7. Pada industri menengah CV Pesona Rattan Nusantara, kuantitas pemesanan
optimal yang dapat meminimalkan biaya persediaan untuk batang poles 28 – 30 mm, core 15 mm, fitrit 3,5 mm dan asalan semambu 26 – 28 mm
masing – masing adalah sebesar 1.243,51 Kg, 175,43 Kg, 1.190,85 Kg, dan 695,41 Kg. Banyaknya pemesanan untuk masing – masing rotan adalah sebelas
kali, dua kali, tujuh belas kali, dan dua kali, sedangkan besarnya titik pemesanan kembali untuk masing – masing rotan tersebut adalah sebesar
147,09 Kg, 3,03 Kg, 223,56 Kg, dan 12,87 Kg. Pada industri besar PT Rotan Habemindo Mutiara, kuantitas pemesanan optimal untuk core 11 mm, batang
poles 26 – 28 mm, fitrit 3 mm, dan tohiti poles 26 – 28 mm adalah sebesar 1.419,2 Kg, 5.075,42 Kg, 3.670,84 Kg, dan 1.905,25 Kg. Banyaknya
pemesanan untuk masing – masing rotan dilakukan sebanyak sembilan kali, dua puluh lima kali, tiga puluh empat kali, dan delapan kali. Sedangkan
besarnya titik pemesanan kembali untuk masing – masing rotan tersebut adalah 292,5 Kg, 2.837,34 Kg, 2.836,32 Kg dan 334,08 Kg.
6.2 Saran
1. Kepada Pemerintah disarankan untuk lebih memihak kepada industri pengolahan rotan, baik itu dalam pengambilan kebijakan, bantuan
permodalan berupa alat dan pinjaman modal serta promosi produk dalam rangka memperoleh pasar yang luas.
2. Perlunya peningkatan teknologi dalam hal desain produk inovatif yang disukai dan melakukan perencanaan produksi volume penjualan yang didasarkan atas
siklus produk menjadi produk baru yang efisien serta melakukan riset pasar untuk mengetahui penjualan potensial dan penjualan aktual bagi para pelaku
industri pengolahan rotan. 3. Perlu dilakukan market intelligence bagi pemerintah dan ASMINDO
untuk menjamin pemasaran hasil industri rotan agar mampu bersaing dengan negara produsen produk rotan lainnya, terutama Cina dan Vietnam.
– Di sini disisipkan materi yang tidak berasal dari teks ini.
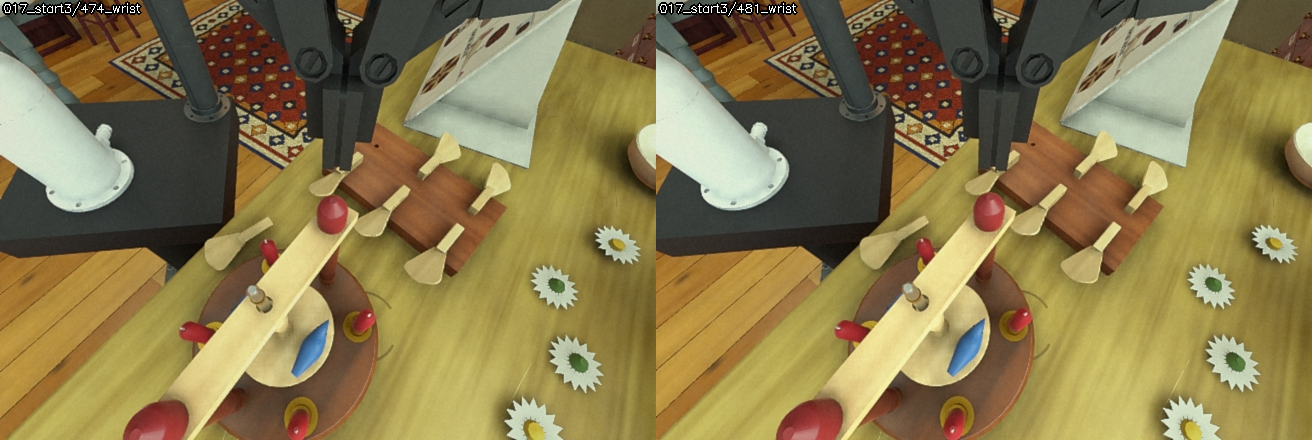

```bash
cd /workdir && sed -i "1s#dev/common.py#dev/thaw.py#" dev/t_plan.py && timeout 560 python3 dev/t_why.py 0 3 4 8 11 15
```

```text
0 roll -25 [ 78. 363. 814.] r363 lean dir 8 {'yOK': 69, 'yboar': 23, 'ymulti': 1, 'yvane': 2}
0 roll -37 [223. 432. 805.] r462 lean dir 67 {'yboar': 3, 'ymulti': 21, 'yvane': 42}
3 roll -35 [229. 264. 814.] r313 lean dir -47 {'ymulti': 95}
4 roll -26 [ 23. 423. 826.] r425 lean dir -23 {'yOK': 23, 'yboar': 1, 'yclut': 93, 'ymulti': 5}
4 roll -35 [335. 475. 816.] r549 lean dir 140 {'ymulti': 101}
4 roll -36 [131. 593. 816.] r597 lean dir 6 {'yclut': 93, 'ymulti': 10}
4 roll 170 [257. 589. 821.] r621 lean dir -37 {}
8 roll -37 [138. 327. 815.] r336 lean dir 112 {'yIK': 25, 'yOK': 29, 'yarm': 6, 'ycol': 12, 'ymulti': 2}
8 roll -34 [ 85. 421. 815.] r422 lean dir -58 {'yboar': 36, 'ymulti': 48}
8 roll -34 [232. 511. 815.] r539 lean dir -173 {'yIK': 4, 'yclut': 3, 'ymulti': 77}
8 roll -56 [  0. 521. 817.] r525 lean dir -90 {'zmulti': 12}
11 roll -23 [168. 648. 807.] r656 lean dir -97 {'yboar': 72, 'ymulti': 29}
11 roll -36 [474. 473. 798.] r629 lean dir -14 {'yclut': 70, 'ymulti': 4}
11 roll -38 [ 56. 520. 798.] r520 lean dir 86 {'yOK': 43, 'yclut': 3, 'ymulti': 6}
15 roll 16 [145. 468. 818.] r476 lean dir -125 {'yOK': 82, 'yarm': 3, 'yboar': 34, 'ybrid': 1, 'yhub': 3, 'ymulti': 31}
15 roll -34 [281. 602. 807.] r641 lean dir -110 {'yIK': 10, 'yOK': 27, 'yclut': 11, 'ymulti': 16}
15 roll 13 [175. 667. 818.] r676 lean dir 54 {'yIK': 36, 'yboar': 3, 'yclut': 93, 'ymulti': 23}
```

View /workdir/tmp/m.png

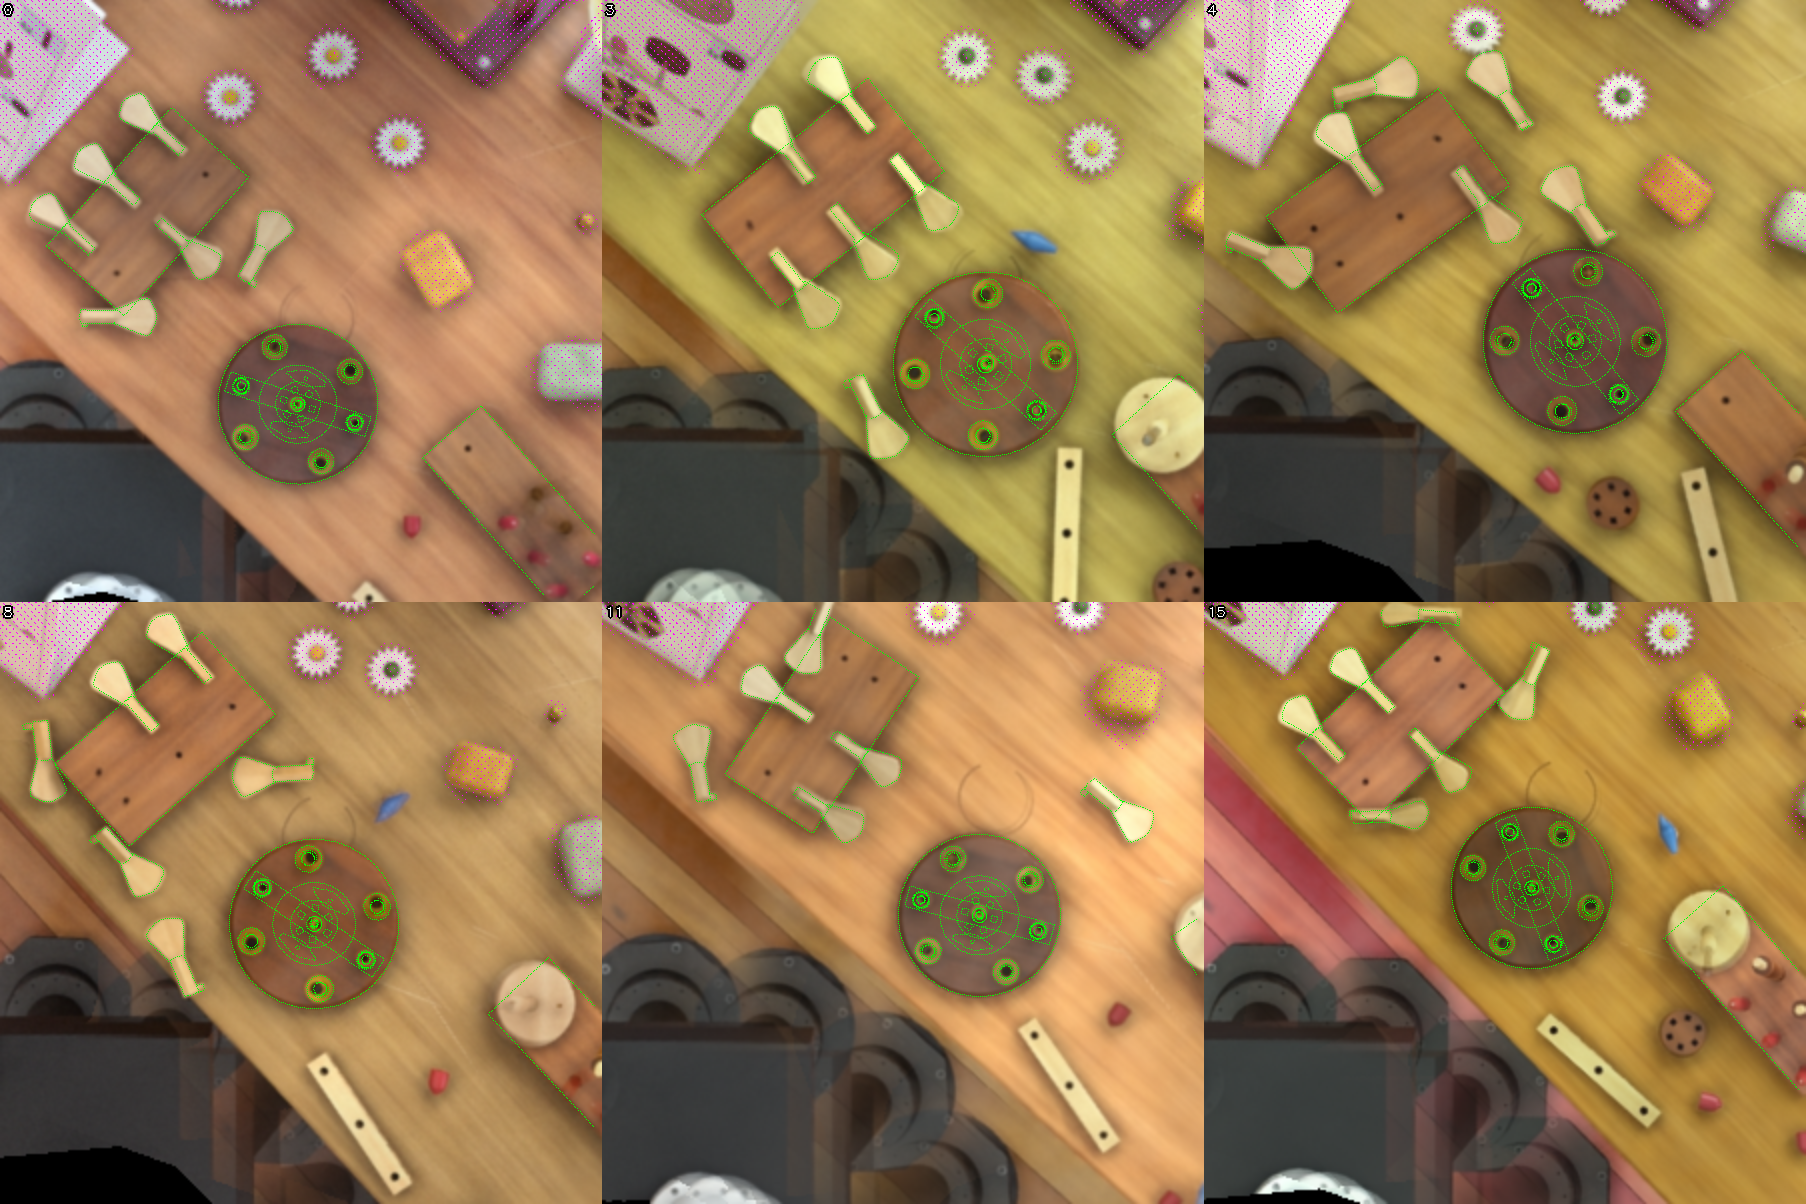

4. Melihat kondisi setelah diberlakukannya Peraturan Mendag Nomor : 12M- DagPer62005, disarankan bagi pengusaha industri pengolahan rotan untuk
mengurangi penggunaan bahan baku rotan dan mencari alternatif bahan baku yang harganya lebih murah dan tanpa mengurangi kualitas produknya.